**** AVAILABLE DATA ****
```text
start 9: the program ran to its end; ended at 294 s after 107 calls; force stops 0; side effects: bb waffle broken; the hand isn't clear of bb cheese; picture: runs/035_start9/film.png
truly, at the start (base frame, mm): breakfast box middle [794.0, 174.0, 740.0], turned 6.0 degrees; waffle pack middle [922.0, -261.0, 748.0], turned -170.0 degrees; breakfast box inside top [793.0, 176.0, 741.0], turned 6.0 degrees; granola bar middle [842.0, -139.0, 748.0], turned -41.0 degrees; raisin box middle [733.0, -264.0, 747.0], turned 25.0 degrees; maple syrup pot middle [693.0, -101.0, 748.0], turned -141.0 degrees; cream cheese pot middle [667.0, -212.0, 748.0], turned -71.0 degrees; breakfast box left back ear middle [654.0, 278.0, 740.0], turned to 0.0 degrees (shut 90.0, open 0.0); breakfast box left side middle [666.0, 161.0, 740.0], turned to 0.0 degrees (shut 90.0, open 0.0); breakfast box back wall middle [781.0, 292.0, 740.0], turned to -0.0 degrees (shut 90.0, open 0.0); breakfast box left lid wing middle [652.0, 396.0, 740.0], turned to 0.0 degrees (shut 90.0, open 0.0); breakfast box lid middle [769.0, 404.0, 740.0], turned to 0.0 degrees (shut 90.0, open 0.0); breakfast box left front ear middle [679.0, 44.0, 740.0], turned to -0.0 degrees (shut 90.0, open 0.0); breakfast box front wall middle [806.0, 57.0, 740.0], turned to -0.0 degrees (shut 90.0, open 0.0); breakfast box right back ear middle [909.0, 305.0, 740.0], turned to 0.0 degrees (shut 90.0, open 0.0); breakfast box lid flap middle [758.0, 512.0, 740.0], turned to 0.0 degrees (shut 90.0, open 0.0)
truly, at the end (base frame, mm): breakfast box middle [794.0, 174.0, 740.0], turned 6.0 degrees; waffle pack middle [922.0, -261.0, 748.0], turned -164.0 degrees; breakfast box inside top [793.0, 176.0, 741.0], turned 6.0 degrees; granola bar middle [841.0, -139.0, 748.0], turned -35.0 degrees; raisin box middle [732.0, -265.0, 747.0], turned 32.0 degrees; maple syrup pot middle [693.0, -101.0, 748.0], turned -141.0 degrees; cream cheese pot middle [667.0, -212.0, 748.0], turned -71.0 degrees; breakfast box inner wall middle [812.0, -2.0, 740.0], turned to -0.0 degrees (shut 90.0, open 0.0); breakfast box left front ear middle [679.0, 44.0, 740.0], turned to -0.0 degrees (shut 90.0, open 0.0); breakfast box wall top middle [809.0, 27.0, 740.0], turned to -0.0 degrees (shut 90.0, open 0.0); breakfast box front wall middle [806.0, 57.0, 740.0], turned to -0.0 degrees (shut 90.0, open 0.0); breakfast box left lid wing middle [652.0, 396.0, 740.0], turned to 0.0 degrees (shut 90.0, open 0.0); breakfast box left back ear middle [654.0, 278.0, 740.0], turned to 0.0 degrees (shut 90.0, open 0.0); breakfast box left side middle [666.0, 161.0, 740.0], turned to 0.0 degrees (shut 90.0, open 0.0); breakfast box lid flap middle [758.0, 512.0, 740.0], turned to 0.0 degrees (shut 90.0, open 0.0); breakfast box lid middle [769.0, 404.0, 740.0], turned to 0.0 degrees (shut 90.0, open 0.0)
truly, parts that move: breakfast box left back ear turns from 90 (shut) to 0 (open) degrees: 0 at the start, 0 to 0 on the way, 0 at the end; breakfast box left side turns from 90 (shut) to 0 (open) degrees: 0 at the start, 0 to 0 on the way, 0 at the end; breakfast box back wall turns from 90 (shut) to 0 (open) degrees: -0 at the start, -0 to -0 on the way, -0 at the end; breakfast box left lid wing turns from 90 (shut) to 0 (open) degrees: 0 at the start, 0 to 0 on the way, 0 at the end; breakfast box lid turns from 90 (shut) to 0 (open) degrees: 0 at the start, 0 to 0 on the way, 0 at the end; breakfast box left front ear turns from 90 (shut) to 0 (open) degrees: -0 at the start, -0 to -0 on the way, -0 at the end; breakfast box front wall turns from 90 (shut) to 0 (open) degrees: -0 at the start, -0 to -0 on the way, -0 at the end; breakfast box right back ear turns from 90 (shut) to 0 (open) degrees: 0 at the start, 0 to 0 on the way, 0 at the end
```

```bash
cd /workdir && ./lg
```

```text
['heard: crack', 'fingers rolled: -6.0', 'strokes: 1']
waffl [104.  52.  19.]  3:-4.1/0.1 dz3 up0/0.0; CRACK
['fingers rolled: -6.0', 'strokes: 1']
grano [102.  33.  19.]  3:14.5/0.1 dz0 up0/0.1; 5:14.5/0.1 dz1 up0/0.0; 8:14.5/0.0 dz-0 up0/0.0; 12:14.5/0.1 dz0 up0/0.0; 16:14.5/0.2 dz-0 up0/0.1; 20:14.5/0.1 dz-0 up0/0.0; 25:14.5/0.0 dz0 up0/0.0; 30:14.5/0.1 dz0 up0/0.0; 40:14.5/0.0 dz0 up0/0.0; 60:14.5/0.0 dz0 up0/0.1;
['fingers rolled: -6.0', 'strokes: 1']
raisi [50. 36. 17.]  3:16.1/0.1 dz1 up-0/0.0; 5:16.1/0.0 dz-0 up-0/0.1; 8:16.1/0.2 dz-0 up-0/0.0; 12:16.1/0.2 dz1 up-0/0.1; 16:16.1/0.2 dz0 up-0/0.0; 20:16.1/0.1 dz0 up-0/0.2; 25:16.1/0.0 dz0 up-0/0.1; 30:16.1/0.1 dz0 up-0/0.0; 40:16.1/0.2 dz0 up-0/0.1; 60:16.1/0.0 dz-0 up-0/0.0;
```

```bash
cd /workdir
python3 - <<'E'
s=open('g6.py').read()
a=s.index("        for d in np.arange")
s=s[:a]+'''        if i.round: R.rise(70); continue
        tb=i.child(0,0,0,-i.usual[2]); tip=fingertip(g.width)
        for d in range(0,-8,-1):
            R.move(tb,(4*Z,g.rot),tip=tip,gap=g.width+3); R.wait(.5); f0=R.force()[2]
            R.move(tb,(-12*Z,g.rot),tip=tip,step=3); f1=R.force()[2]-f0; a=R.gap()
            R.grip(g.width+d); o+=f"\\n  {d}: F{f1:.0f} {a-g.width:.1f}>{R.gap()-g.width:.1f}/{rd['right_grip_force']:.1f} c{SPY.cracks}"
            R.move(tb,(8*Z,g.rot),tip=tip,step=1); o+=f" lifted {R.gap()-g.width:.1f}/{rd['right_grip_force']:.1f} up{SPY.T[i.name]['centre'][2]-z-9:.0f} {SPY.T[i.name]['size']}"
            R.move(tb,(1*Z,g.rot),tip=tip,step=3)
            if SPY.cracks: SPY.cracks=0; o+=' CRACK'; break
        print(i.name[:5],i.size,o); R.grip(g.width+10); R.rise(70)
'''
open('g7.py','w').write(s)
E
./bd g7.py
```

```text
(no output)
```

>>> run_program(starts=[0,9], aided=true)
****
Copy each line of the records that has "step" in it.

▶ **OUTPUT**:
            R.move(tb,(-12*Z,g.rot),tip=tip,step=3); f1=R.force()[2]-f0; a=R.gap()
            R.move(tb,(8*Z,g.rot),tip=tip,step=1); o+=f" lifted {R.gap()-g.width:.1f}/{rd['right_grip_force']:.1f} up{SPY.T[i.name]['centre'][2]-z-9:.0f} {SPY.T[i.name]['size']}"
            R.move(tb,(1*Z,g.rot),tip=tip,step=3)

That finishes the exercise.